Study planning
UKMLA AKT Revision Plan: 16-Week Guide | MedRevisions
Get a realistic 16-week UKMLA AKT revision plan for final-year UK medical students. Balance finals, placements, and AKT prep with our structured guide.
Updated Reviewed by MedRevisions UKMLA Curriculum Team
Why finals revision and AKT prep aren't the same thing
- Both draw from the MLA Content Map, so 70-80% of your prep overlaps. The remaining 20-30% is AKT-specific: two-paper pacing, decision-order stems, and ethics-integrated questions that finals OSCEs handle differently.
- Finals tests recall, applied reasoning, and OSCE-style communication. The AKT tests SBA-style decision-making under time pressure across two 2-hour papers in a single window.
- Treat AKT prep as a 30% top-up on top of solid finals revision, not a separate 100% effort. The biggest waste is duplicating coverage you've already done for finals.
Weeks 16-13 — coverage audit and content baseline
- Open the MLA Content Map dashboard view. Mark which specialties your school's curriculum has formally covered to date.
- Sit a 50-SBA diagnostic block across mixed specialties. Score is irrelevant; what matters is which topics you flagged or guessed.
- Pick the 4-6 specialties with the lowest coverage and start a daily 30-question block on rotation, finishing a specialty before moving on.
- Lock down NICE / BNF / CKS for the management questions you got wrong — guideline familiarity is the single highest-yield AKT skill at this stage.
Weeks 12-9 — building question stamina alongside placements
- On placement weeks, drop to 30-40 questions per day with a 'one expert note per day' habit — protects the routine without burning you out.
- On non-placement weeks, push to 80-100 questions per day across 2-3 specialties. Always review wrong answers before sitting the next block.

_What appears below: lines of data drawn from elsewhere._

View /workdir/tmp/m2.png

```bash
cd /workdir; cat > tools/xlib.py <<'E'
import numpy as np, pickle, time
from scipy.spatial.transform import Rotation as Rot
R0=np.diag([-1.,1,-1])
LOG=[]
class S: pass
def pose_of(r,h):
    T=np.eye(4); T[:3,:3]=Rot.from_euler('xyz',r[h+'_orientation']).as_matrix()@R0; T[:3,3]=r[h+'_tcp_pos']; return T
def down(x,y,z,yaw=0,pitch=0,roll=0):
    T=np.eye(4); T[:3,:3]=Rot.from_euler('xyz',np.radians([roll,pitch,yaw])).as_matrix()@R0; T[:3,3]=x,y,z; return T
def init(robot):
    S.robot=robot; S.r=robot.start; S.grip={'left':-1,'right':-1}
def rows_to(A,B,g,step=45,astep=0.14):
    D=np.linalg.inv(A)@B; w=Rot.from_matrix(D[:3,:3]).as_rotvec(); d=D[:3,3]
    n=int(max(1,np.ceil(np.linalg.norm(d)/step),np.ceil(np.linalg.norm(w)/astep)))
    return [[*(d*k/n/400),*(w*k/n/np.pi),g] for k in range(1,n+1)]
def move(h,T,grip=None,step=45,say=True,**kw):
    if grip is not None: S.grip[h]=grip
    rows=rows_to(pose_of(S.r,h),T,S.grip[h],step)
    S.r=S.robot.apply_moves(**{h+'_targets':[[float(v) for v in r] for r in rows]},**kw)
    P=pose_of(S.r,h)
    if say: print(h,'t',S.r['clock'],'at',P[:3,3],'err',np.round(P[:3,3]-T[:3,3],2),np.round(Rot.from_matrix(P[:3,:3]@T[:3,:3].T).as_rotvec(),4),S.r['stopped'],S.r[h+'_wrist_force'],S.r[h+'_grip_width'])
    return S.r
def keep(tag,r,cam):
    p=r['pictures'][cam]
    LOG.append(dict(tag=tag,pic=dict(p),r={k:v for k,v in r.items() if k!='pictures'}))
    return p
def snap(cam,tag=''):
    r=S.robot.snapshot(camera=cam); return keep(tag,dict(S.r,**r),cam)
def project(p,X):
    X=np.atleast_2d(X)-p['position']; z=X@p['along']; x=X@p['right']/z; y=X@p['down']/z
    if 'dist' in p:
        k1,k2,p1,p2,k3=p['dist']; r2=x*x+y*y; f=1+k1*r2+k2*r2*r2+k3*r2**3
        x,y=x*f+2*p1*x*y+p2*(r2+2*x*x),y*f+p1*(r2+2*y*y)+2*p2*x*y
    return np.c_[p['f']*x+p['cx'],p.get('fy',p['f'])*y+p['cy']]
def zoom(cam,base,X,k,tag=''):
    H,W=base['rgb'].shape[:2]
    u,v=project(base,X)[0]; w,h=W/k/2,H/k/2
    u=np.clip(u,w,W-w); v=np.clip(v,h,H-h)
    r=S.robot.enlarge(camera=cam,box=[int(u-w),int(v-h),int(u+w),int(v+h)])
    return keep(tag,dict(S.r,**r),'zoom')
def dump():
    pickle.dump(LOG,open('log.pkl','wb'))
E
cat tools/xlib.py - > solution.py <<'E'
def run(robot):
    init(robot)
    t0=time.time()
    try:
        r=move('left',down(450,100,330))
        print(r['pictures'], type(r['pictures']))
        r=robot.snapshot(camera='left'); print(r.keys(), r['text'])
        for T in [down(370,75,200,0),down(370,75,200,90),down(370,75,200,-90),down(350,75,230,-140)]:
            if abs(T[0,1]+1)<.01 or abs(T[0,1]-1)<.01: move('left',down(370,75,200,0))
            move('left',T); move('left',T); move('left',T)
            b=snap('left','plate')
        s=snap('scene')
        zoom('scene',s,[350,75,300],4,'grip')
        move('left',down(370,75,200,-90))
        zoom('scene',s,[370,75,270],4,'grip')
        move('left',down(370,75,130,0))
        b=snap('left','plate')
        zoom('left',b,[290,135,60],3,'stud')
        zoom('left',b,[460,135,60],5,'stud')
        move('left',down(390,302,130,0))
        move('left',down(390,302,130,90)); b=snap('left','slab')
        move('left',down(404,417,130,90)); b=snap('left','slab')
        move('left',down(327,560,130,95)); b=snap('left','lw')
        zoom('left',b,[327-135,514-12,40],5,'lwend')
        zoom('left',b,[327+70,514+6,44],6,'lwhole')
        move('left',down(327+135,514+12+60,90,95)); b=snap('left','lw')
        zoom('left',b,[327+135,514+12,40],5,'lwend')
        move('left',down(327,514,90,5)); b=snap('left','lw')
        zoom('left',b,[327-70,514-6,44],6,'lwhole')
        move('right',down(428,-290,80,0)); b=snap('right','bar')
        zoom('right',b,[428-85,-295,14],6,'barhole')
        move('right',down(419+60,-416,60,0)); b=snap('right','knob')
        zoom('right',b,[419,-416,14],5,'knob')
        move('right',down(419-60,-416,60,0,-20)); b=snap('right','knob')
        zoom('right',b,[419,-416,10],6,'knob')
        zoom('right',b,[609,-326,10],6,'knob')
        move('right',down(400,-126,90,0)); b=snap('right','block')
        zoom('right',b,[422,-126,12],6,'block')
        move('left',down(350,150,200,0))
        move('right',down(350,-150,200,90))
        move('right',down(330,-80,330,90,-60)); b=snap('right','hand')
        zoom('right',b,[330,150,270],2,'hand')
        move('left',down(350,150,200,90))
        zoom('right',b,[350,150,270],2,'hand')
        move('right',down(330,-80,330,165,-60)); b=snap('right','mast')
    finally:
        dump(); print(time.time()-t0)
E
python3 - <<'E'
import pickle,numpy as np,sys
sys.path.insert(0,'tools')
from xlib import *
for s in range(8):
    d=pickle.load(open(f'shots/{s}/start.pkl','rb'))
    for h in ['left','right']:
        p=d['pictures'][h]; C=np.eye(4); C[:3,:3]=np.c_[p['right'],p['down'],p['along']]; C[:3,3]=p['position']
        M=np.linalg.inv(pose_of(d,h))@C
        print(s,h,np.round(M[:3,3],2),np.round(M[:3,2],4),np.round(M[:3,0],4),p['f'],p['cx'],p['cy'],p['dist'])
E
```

- Sit one Paper 1 simulation (100 SBAs / 2 hours) at the end of week 10. Use the exam debrief to find your decision-error pattern, not just your topic gaps.
- Add a weekly 30-minute mind map session for the specialty you're weakest in — visual chunking is the cheapest stamina win.
Weeks 8-5 — Paper 1 + Paper 2 differentiation
- Sit your first chained Paper 1 + Paper 2 mock at the start of week 8. Don't take them on different days — the AKT is sat in a single window, and you need to feel that fatigue.
- Paper 1 emphasis: acute medicine, surgery, clinical reasoning under uncertainty. Bias your weekday practice here.
- Paper 2 emphasis: chronic disease management, ethics, communication, professional standards. Bias your weekend practice here.
- By week 5, you should have completed at least 2 chained Paper 1+2 mocks. Your accuracy gap between the two papers tells you where the bigger top-up effort needs to go.
Weeks 4-2 — guideline lockdown and weakness mocks
- Triggered weakness mocks every 3-4 days. They auto-pull your lowest 4-6 specialties — let the algorithm pick the topics, not your gut.
- Refresh NICE / BNF management algorithms for the top 8 specialties. The platform's guideline updates feed gives you only the changes since your last revision pass.
- Cap new content learning by week 3. The final 2 weeks are pure consolidation, not new material — diminishing returns on cramming undertested topics.
- Sleep, exercise, and structured downtime move from 'nice to have' to non-negotiable. Stamina determines AKT outcome more than the last 200 questions you cram.
Final week — exam-day rehearsal
- Sit one final chained Paper 1 + Paper 2 mock 5-7 days out. Use the exam debrief to confirm pacing is below 1m 12s/question and your timing distribution is even, not back-loaded.
- Two days before: light practice only — 30 SBAs, mixed specialties, no weakness focus. The goal is to confirm you can perform on tired days, not to cram.
- Day before: zero practice. Read your own personalised revision notes from the past 12 weeks; that's the highest-density review you can do.
- Exam morning: arrive early, eat normally, hydrate. Trust the preparation. The AKT rewards prepared decision-making, not last-minute factoids.